Even if a weakened Russia emerges from the conflict – and even if it collapses, as some Ukrainian and Western intellectuals hope – the experience of interwar Germany, or rather post-Soviet Russia itself, should be a good “guide”. Dissatisfaction can lead to both financial mobilization and re-equipment. A Russia that would be forced to withdraw within its borders and lick its wounds would continue to pose a real threat even to a Ukraine protected from joining the Western bloc, the European Union and NATO.

There are not many options for lasting peace in the Ukrainian “bloody soils” and those that exist today seem utopian. A quarter of a century after the end of the Yugoslav wars, the former Yugoslavia is still not free of tensions, and an armed conflict involving the successors of the states is still possible, although Slovenia, Croatia, Montenegro and Montenegro are now NATO member countries.
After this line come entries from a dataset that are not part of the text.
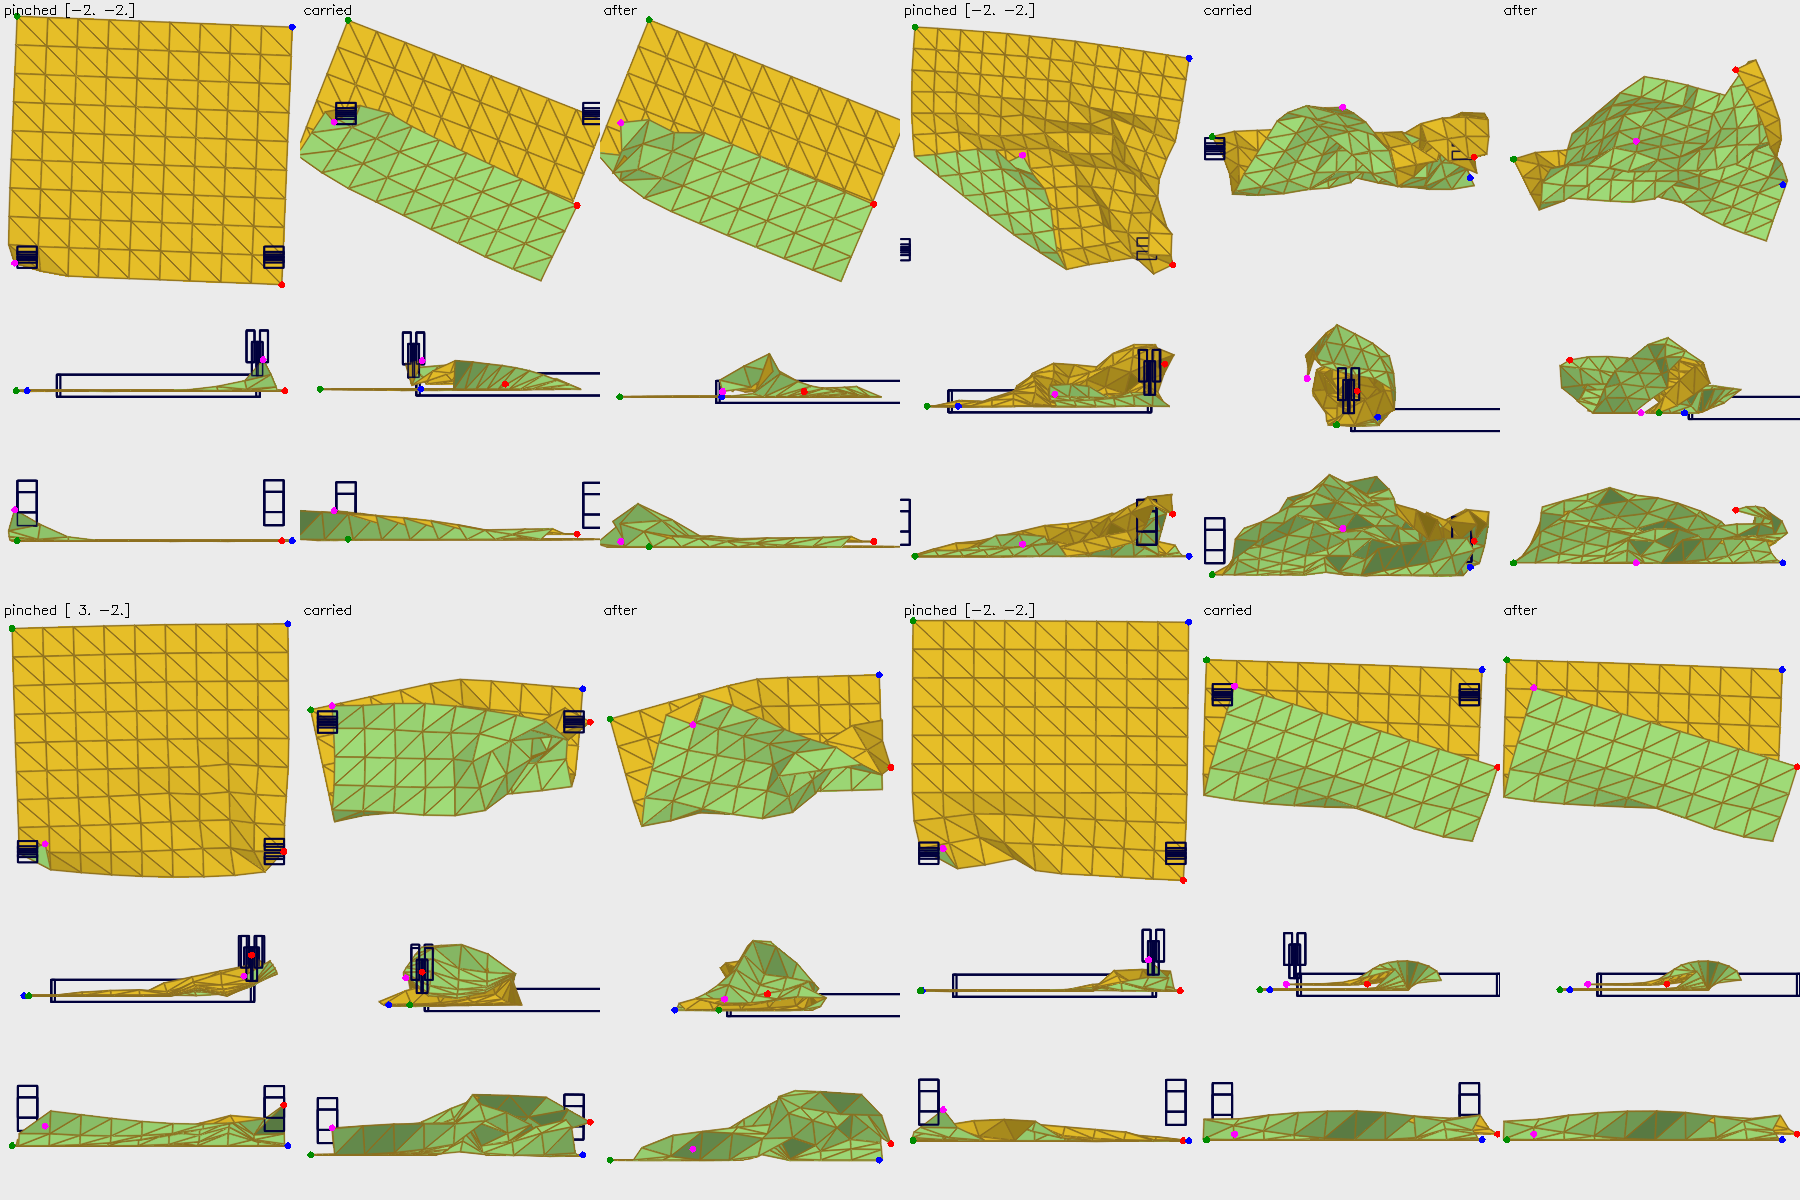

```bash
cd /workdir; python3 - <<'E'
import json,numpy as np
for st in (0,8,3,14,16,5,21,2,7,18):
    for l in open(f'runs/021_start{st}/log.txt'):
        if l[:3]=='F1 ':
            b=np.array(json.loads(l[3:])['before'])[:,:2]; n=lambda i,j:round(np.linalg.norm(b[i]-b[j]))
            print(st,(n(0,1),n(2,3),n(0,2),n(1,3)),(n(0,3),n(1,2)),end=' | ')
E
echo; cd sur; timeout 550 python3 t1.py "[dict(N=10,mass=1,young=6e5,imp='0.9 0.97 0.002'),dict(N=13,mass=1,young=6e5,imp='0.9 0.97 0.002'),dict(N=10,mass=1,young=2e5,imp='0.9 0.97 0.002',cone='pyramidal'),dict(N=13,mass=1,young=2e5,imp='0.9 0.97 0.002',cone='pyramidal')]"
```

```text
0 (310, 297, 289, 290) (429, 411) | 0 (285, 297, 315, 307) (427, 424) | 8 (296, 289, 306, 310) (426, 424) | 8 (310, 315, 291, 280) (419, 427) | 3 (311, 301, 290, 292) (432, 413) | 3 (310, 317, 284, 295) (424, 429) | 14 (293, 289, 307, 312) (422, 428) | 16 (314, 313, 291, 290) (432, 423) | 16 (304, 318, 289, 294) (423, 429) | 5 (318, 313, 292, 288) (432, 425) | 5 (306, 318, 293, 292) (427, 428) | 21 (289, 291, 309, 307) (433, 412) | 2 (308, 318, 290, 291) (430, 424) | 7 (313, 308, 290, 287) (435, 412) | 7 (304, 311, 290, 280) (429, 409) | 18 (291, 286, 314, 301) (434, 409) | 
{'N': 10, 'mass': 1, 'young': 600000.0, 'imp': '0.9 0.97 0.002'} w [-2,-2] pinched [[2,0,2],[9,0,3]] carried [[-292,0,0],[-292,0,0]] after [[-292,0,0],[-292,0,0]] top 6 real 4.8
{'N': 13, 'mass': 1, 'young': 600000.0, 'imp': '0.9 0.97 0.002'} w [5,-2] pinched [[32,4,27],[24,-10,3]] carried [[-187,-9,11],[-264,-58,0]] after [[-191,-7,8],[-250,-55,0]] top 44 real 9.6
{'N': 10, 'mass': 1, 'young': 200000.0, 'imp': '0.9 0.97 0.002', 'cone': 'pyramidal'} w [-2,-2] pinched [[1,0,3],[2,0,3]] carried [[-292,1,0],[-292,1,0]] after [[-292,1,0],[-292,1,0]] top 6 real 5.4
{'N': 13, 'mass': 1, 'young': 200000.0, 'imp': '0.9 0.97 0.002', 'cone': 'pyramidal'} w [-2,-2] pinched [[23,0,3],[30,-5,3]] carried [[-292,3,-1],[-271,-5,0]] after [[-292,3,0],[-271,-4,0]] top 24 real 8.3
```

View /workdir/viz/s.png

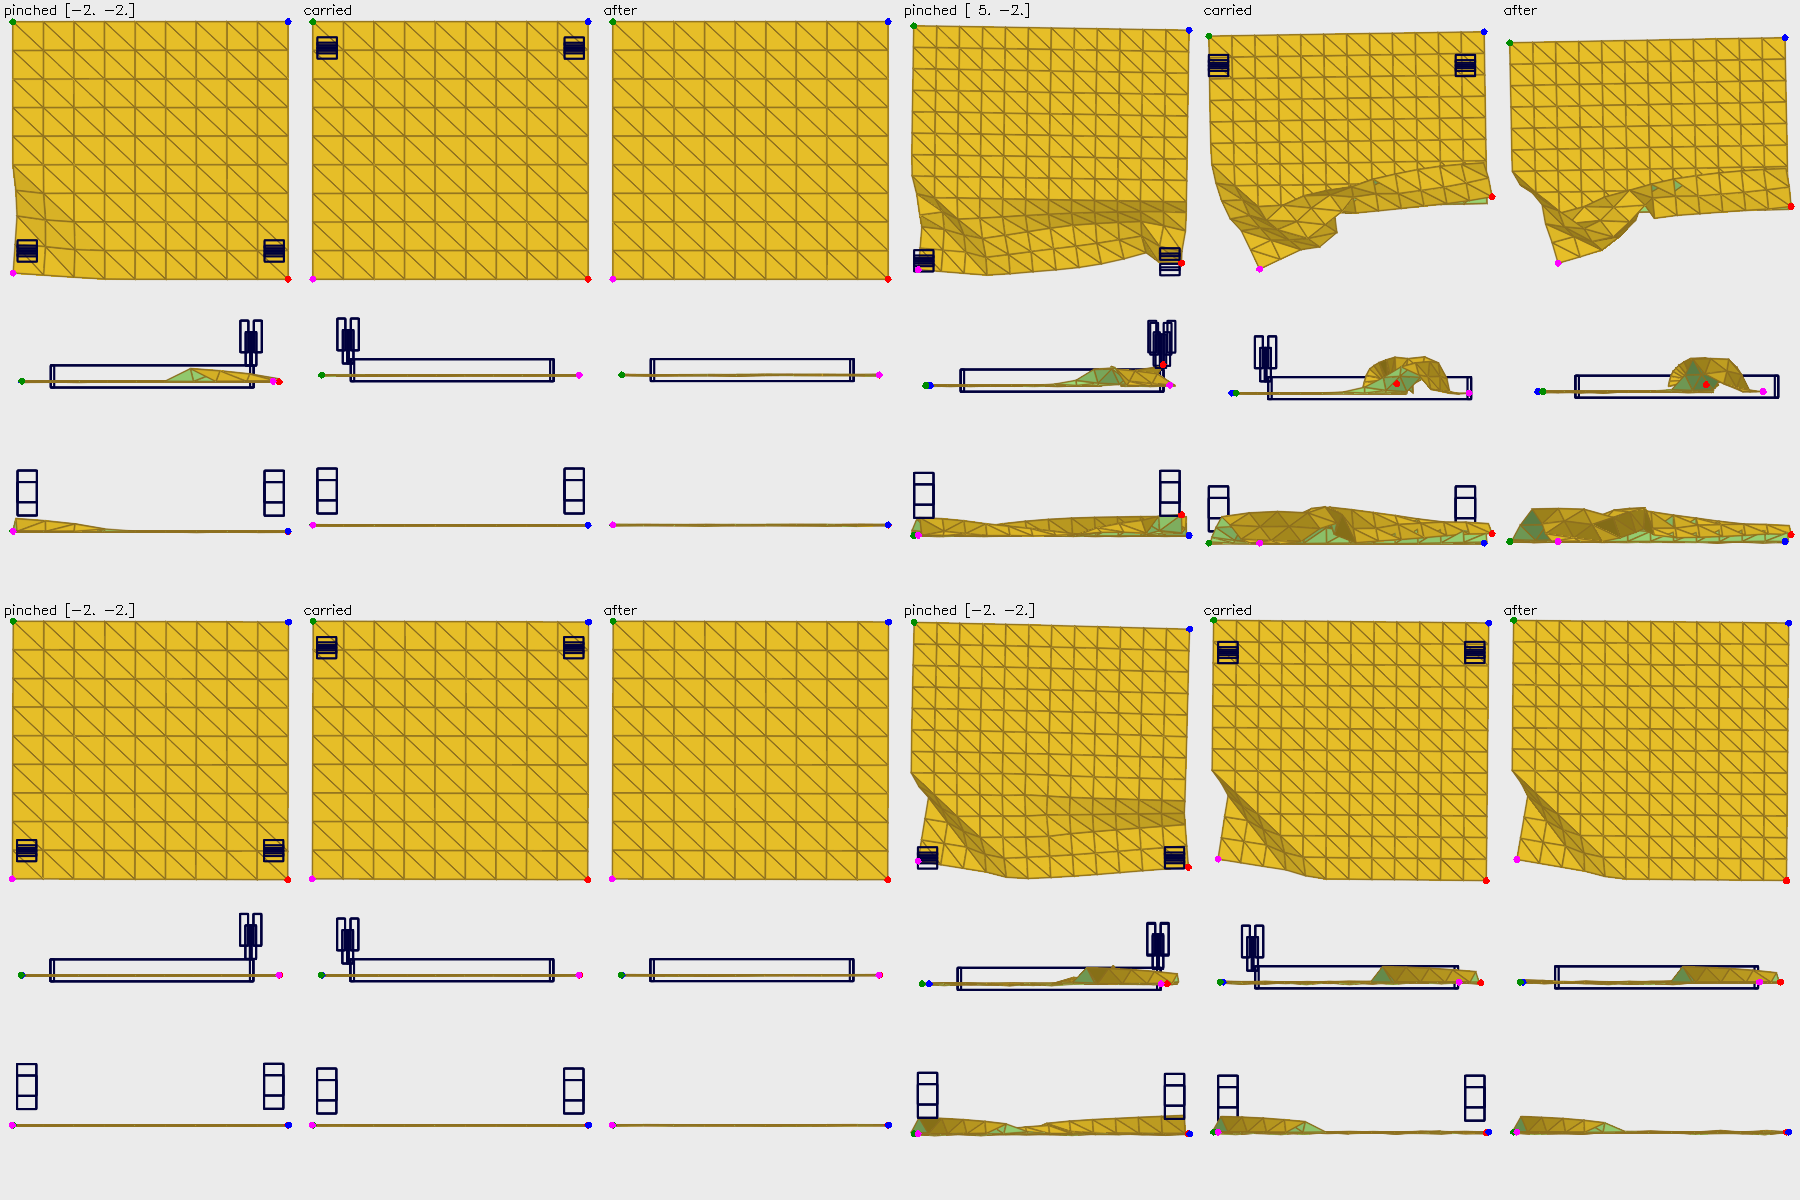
Tensions would eventually disappear if Serbia, a candidate for membership of the European Union, eventually joined the EU along with other former Yugoslav states. In the same way, any long-term harmonious solution to the existential conflict between an imperialist Russia and a stubbornly independent Ukraine is possible only if both countries end up part of a united Europe – a completely distant prospect today and a possibility that requires a degree of Russian exclusion. unthinkable not only under Putin, but under almost every possible successor.

If lasting peace, however, is what the West is seeking, that – and not just a weakened Russia – should be its long-term goal.